High-rise building fire in Nanjing, China

On 23 February 2024, a fire broke out in an apartment block in Nanjing, China, leaving at least 15 dead and 44 others injured.

==Background==
Due to low safety standards and poor enforcement, building fires and similar deadly incidents are common in China. Recent examples included the Yingcai Boarding School fire on 19 January 2024 where 13 children were killed in a school dormitory sparking outrage among social media users. Five days later, on 24 January, the Xinyu shopping area fire killed 39 people. After this last fire, General Secretary of the Chinese Communist Party Xi Jinping called for "deep reflection" and greater efforts to "curb the frequent occurrence of safety accidents".

==Fire==
The fire occurred at a block of flats in the Yuhuatai district of Nanjing. At around 4:40 a.m. local time firefighters were called. 25 fire engines and 130 firefighters from eight stations went to the fire. An additional 20 rescue teams to search the complex. At 4:50 a.m., the Nanjing Emergency Center sent nine ambulances to the scene and sent the injured to three hospitals. By 6:00 a.m. local time the fire had been extinguished and a search operation was under way. The rescue operation was stopped at 2 p.m.

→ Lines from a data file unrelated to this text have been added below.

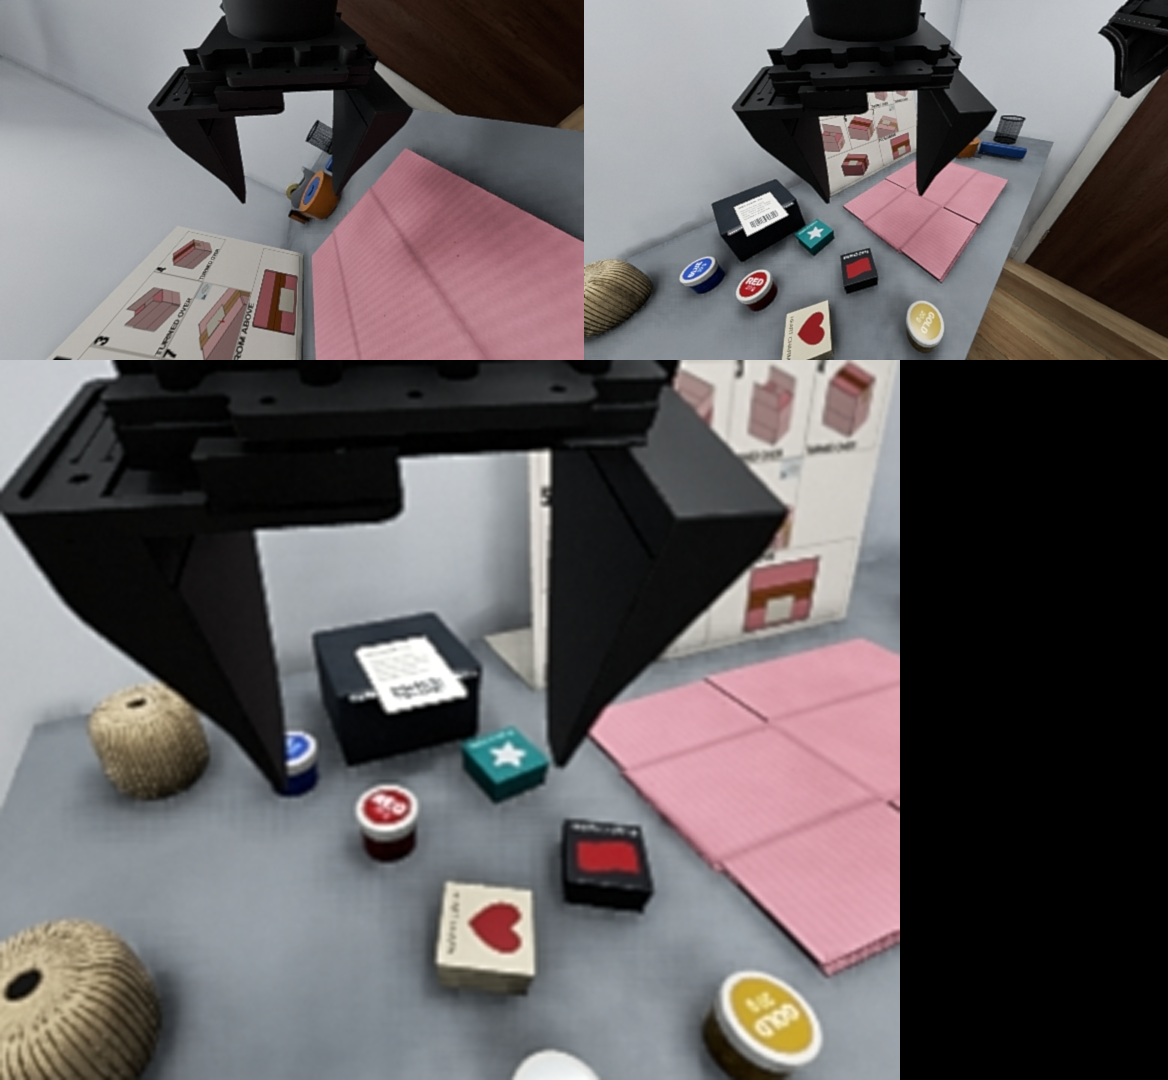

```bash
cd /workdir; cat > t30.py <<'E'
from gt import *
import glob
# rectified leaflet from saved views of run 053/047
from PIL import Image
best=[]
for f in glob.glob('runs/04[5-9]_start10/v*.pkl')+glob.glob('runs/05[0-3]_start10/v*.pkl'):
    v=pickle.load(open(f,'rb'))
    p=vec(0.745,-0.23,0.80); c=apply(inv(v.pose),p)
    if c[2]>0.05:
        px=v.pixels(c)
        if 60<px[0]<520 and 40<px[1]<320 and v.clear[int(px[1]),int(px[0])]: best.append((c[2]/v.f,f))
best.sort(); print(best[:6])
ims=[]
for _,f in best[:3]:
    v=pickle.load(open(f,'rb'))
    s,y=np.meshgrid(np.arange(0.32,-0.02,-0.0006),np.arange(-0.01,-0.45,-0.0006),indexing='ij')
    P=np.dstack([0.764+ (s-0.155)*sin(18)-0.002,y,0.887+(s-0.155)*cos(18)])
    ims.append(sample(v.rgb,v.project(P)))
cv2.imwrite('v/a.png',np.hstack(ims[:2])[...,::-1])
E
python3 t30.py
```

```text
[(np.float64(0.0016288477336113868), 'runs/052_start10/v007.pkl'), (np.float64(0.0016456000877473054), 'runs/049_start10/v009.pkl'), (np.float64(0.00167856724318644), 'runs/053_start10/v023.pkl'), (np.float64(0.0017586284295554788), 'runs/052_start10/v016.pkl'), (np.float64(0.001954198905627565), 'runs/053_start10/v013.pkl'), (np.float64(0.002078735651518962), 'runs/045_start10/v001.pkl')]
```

Photos taken during the night of the fire shows black smoke emitting from the building. Photos of the apartment building after the fire had been extinguished showed blackened fronts up to the length of the skyscraper.

===Victims===
Fifteen people were killed in the fire and 44 others were hospitalized, one in critical condition and another one seriously injured.

==Investigation==
The provincial government of Jiangsu established an investigation team to investigate the cause and responsibility of the fire. According to the head of the fire department from a preliminary investigation, the fire started on the first floor where electric bikes were being stored which are known to catch fire at times. The cause of the fire is still under investigation.

==Aftermath==
On 23 February, the Nanjing Municipal Committee of the Chinese Communist Party and the Nanjing Municipal Government established a fire response emergency headquarters. In the afternoon, the Nanjing Municipal Safety Committee meeting was held to make arrangements for the aftermath of the accident and the investigation and rectification of potential safety hazards. Jiangsu Provincial Party Committee Secretary Xin Changxing and Governor Xu Kunlin went to the hospital to visit the injured, and 516 people were accommodated in five hotels.

The blaze became a trending topic on the Chinese social media platform Weibo. By this the afternoon of 24 February it was viewed over 470 million times.

==Reactions==
Chen Zhichang, the mayor of Nanjing, offered his condolences and apologies to the families of the victims. Some commentators, including former Global Times editor-in-chief Hu Xijin, called for stricter regulations on the increasing popularity of electric bicycles. They also called on authorities to be more proactive.